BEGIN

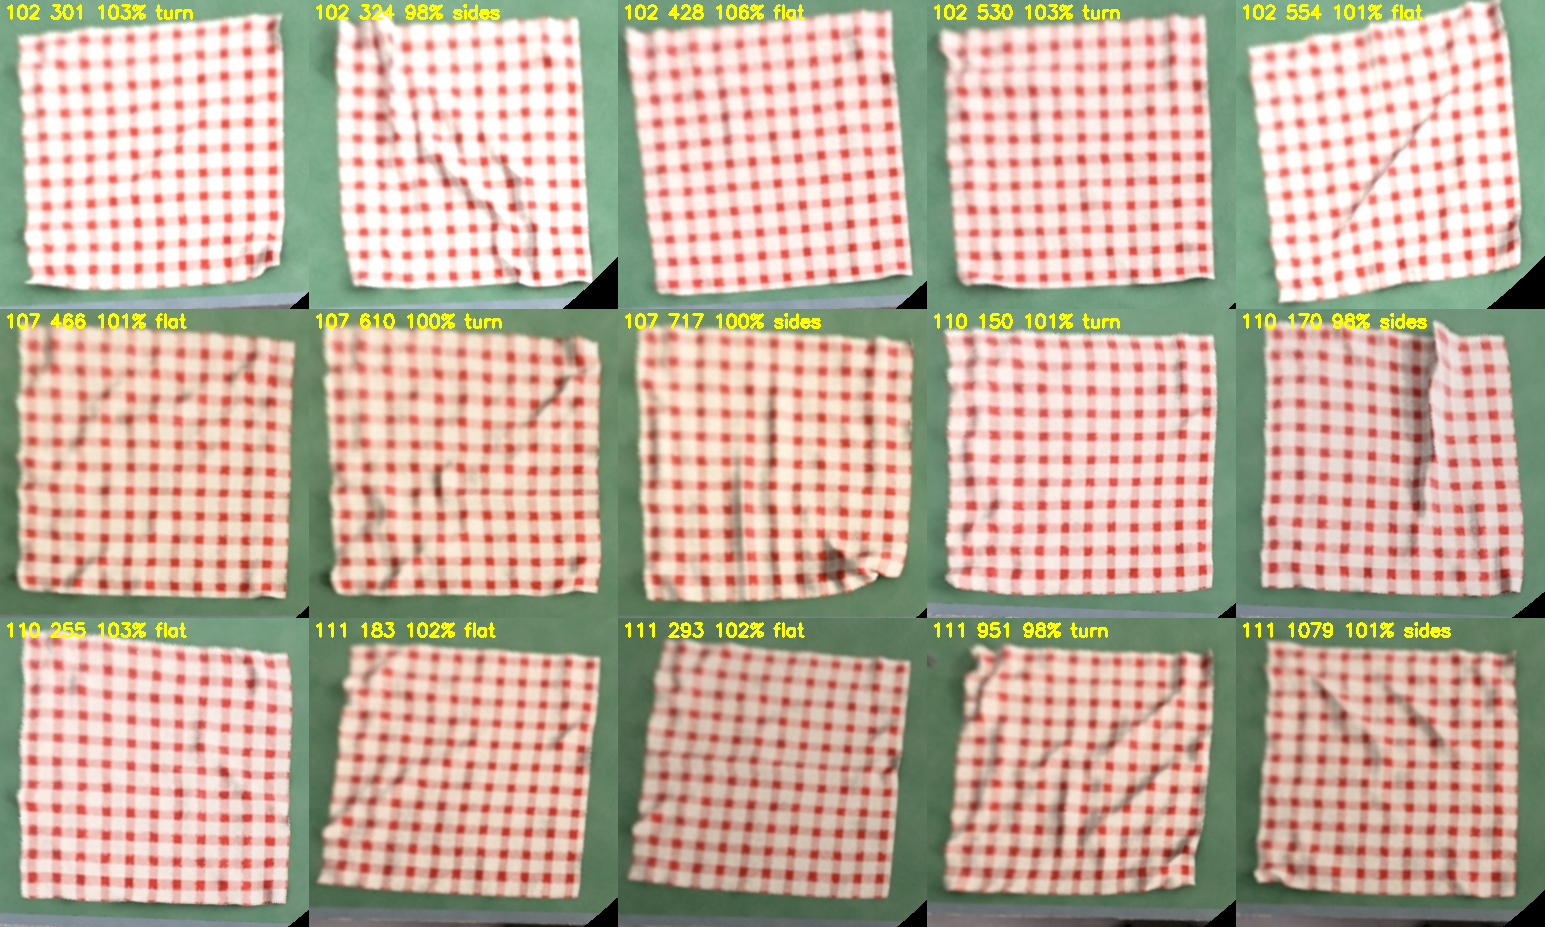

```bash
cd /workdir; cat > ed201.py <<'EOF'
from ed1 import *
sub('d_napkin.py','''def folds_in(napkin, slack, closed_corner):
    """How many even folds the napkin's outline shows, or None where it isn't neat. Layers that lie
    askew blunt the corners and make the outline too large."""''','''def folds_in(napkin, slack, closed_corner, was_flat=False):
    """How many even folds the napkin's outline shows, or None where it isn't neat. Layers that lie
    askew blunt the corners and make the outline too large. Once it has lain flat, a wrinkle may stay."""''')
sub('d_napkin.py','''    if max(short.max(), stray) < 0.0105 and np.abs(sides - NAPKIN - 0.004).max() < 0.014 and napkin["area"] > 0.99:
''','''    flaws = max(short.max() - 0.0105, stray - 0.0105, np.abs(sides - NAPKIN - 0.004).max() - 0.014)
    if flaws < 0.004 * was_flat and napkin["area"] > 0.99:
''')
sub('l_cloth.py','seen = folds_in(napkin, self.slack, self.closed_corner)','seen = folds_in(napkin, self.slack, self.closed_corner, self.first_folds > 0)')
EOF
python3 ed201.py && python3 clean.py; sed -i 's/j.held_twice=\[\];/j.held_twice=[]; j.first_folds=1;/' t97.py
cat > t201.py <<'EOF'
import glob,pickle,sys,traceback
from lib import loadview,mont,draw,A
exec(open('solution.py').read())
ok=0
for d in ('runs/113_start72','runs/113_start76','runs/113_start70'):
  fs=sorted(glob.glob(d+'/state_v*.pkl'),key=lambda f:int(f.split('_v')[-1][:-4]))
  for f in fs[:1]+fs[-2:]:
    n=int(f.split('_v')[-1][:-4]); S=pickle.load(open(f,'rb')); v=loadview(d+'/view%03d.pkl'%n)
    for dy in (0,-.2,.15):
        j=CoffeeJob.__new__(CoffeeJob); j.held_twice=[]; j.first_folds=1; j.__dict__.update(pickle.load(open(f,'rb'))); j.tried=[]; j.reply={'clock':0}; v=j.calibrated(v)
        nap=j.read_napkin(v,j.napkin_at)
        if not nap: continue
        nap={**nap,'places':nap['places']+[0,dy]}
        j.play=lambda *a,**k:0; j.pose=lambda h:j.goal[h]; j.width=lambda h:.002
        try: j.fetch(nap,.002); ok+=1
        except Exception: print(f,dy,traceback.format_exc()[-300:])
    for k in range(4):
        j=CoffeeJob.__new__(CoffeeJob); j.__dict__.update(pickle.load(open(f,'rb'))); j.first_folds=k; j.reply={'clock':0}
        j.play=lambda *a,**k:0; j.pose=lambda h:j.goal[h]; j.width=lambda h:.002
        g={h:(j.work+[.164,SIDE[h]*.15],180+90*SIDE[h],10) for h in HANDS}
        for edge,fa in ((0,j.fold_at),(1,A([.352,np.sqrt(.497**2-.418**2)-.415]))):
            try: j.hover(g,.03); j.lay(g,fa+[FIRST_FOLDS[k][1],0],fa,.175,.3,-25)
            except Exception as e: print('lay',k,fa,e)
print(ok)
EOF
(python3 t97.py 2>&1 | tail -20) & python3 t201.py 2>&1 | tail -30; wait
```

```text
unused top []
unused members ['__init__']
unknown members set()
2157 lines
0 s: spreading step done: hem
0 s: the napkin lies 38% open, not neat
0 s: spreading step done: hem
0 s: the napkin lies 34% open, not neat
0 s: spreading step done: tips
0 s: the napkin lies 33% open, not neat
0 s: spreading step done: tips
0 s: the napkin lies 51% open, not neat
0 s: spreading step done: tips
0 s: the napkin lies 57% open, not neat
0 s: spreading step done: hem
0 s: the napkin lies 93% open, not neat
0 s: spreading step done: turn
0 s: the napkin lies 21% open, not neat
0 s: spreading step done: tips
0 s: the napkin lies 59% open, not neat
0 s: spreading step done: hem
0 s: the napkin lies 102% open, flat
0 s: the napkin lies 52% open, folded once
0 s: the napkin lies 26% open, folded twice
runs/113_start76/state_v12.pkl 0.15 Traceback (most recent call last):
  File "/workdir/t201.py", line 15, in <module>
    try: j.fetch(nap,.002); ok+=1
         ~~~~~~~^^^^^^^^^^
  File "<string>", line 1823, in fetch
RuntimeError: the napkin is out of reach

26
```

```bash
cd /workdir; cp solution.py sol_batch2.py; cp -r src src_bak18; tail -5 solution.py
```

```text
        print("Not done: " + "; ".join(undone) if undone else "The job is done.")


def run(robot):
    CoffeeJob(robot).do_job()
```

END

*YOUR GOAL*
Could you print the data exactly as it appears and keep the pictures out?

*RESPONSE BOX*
```bash
cd /workdir; cat > ed201.py <<'EOF'
from ed1 import *
sub('d_napkin.py','''def folds_in(napkin, slack, closed_corner):
    """How many even folds the napkin's outline shows, or None where it isn't neat. Layers that lie
    askew blunt the corners and make the outline too large."""''','''def folds_in(napkin, slack, closed_corner, was_flat=False):
    """How many even folds the napkin's outline shows, or None where it isn't neat. Layers that lie
    askew blunt the corners and make the outline too large. Once it has lain flat, a wrinkle may stay."""''')
sub('d_napkin.py','''    if max(short.max(), stray) < 0.0105 and np.abs(sides - NAPKIN - 0.004).max() < 0.014 and napkin["area"] > 0.99:
''','''    flaws = max(short.max() - 0.0105, stray - 0.0105, np.abs(sides - NAPKIN - 0.004).max() - 0.014)
    if flaws < 0.004 * was_flat and napkin["area"] > 0.99:
''')
sub('l_cloth.py','seen = folds_in(napkin, self.slack, self.closed_corner)','seen = folds_in(napkin, self.slack, self.closed_corner, self.first_folds > 0)')
EOF
python3 ed201.py && python3 clean.py; sed -i 's/j.held_twice=\[\];/j.held_twice=[]; j.first_folds=1;/' t97.py
cat > t201.py <<'EOF'
import glob,pickle,sys,traceback
from lib import loadview,mont,draw,A
exec(open('solution.py').read())
ok=0
for d in ('runs/113_start72','runs/113_start76','runs/113_start70'):
  fs=sorted(glob.glob(d+'/state_v*.pkl'),key=lambda f:int(f.split('_v')[-1][:-4]))
  for f in fs[:1]+fs[-2:]:
    n=int(f.split('_v')[-1][:-4]); S=pickle.load(open(f,'rb')); v=loadview(d+'/view%03d.pkl'%n)
    for dy in (0,-.2,.15):
        j=CoffeeJob.__new__(CoffeeJob); j.held_twice=[]; j.first_folds=1; j.__dict__.update(pickle.load(open(f,'rb'))); j.tried=[]; j.reply={'clock':0}; v=j.calibrated(v)
        nap=j.read_napkin(v,j.napkin_at)
        if not nap: continue
        nap={**nap,'places':nap['places']+[0,dy]}
        j.play=lambda *a,**k:0; j.pose=lambda h:j.goal[h]; j.width=lambda h:.002
        try: j.fetch(nap,.002); ok+=1
        except Exception: print(f,dy,traceback.format_exc()[-300:])
    for k in range(4):
        j=CoffeeJob.__new__(CoffeeJob); j.__dict__.update(pickle.load(open(f,'rb'))); j.first_folds=k; j.reply={'clock':0}
        j.play=lambda *a,**k:0; j.pose=lambda h:j.goal[h]; j.width=lambda h:.002
        g={h:(j.work+[.164,SIDE[h]*.15],180+90*SIDE[h],10) for h in HANDS}
        for edge,fa in ((0,j.fold_at),(1,A([.352,np.sqrt(.497**2-.418**2)-.415]))):
            try: j.hover(g,.03); j.lay(g,fa+[FIRST_FOLDS[k][1],0],fa,.175,.3,-25)
            except Exception as e: print('lay',k,fa,e)
print(ok)
EOF
(python3 t97.py 2>&1 | tail -20) & python3 t201.py 2>&1 | tail -30; wait
```

```text
unused top []
unused members ['__init__']
unknown members set()
2157 lines
0 s: spreading step done: hem
0 s: the napkin lies 38% open, not neat
0 s: spreading step done: hem
0 s: the napkin lies 34% open, not neat
0 s: spreading step done: tips
0 s: the napkin lies 33% open, not neat
0 s: spreading step done: tips
0 s: the napkin lies 51% open, not neat
0 s: spreading step done: tips
0 s: the napkin lies 57% open, not neat
0 s: spreading step done: hem
0 s: the napkin lies 93% open, not neat
0 s: spreading step done: turn
0 s: the napkin lies 21% open, not neat
0 s: spreading step done: tips
0 s: the napkin lies 59% open, not neat
0 s: spreading step done: hem
0 s: the napkin lies 102% open, flat
0 s: the napkin lies 52% open, folded once
0 s: the napkin lies 26% open, folded twice
runs/113_start76/state_v12.pkl 0.15 Traceback (most recent call last):
  File "/workdir/t201.py", line 15, in <module>
    try: j.fetch(nap,.002); ok+=1
         ~~~~~~~^^^^^^^^^^
  File "<string>", line 1823, in fetch
RuntimeError: the napkin is out of reach

26
```

```bash
cd /workdir; cp solution.py sol_batch2.py; cp -r src src_bak18; tail -5 solution.py
```

```text
        print("Not done: " + "; ".join(undone) if undone else "The job is done.")


def run(robot):
    CoffeeJob(robot).do_job()
```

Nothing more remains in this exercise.